T. Charles Erickson/OSF
By Bob Hicks
All right, now, enough is enough. Not to get all Bardic on your heads, but this truly seems to be the summer of the Oregon Shakespeare Festival‘s discontent.
Yesterday we told you about the storm that sapped the power all over the festival’s hometown of Ashland, and the emergency-tent performance that was thus wiped out, and we recounted the perils of the broken playhouse, which after six weeks of darkness thankfully will be whole again in another couple of weeks.
So now let’s catch up with last night and the Case of the Empty House. That would be, The Case of the Empty House Awash in Rain, except it wasn’t totally empty (Mr. Scatter exaggerates) and the rain, for all its annoyance, wasn’t exactly a gullywasher, although a fair share of the audience that did show up treated it like the Johnstown Flood.

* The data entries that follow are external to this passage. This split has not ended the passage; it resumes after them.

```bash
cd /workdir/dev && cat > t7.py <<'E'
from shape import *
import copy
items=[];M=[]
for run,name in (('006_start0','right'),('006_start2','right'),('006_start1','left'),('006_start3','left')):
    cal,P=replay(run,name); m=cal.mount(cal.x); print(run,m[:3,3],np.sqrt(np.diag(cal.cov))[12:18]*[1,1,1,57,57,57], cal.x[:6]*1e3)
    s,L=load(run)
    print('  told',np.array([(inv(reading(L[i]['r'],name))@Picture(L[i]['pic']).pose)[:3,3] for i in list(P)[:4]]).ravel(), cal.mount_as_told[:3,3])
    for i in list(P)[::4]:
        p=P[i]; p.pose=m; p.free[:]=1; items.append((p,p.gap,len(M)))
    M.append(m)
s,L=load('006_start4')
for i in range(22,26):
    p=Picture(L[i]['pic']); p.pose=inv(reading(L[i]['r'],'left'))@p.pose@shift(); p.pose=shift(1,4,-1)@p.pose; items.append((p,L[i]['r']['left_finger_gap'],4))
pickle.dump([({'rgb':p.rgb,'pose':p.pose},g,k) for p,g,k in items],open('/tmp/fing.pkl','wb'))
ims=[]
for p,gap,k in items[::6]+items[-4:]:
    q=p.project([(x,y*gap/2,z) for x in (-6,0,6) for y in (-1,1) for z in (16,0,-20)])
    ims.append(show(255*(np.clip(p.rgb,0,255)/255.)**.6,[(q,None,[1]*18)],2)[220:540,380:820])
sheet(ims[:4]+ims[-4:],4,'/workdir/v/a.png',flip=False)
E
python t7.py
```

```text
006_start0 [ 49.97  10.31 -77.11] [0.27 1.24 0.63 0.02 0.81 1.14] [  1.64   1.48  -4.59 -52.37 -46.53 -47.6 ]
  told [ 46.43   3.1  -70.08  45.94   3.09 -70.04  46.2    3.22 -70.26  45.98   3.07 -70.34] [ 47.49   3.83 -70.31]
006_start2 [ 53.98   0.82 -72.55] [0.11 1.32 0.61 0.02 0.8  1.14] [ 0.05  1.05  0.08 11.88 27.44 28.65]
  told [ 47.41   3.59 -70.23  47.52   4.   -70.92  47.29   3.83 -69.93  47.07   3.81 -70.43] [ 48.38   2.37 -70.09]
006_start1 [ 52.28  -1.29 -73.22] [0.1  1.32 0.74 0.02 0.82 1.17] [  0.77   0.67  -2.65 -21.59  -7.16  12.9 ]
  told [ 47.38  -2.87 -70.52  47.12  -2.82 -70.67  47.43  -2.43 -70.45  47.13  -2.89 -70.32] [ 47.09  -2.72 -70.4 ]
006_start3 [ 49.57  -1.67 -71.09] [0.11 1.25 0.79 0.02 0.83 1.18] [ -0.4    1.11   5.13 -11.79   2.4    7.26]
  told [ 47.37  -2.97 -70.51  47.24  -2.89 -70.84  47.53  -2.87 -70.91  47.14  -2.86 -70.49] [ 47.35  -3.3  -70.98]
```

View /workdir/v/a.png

The theater was the Elizabethan Stage, that grand open-air space that holds 1,200 people. The play was Henry IV, Part Two, the midplay in the Henry saga and in many ways the least stirring, yet a play that still has considerable charms. The audience was … sparse. I’ve seen a few light houses in the 30-plus years I’ve been coming to the festival, but for a Saturday night in July and a play that may not be one of the box-office boffos like Twelfth Night but is hardly Troilus and Cressida or Pericles, Prince of Tyre either, the wide swaths of empty seats were shocking.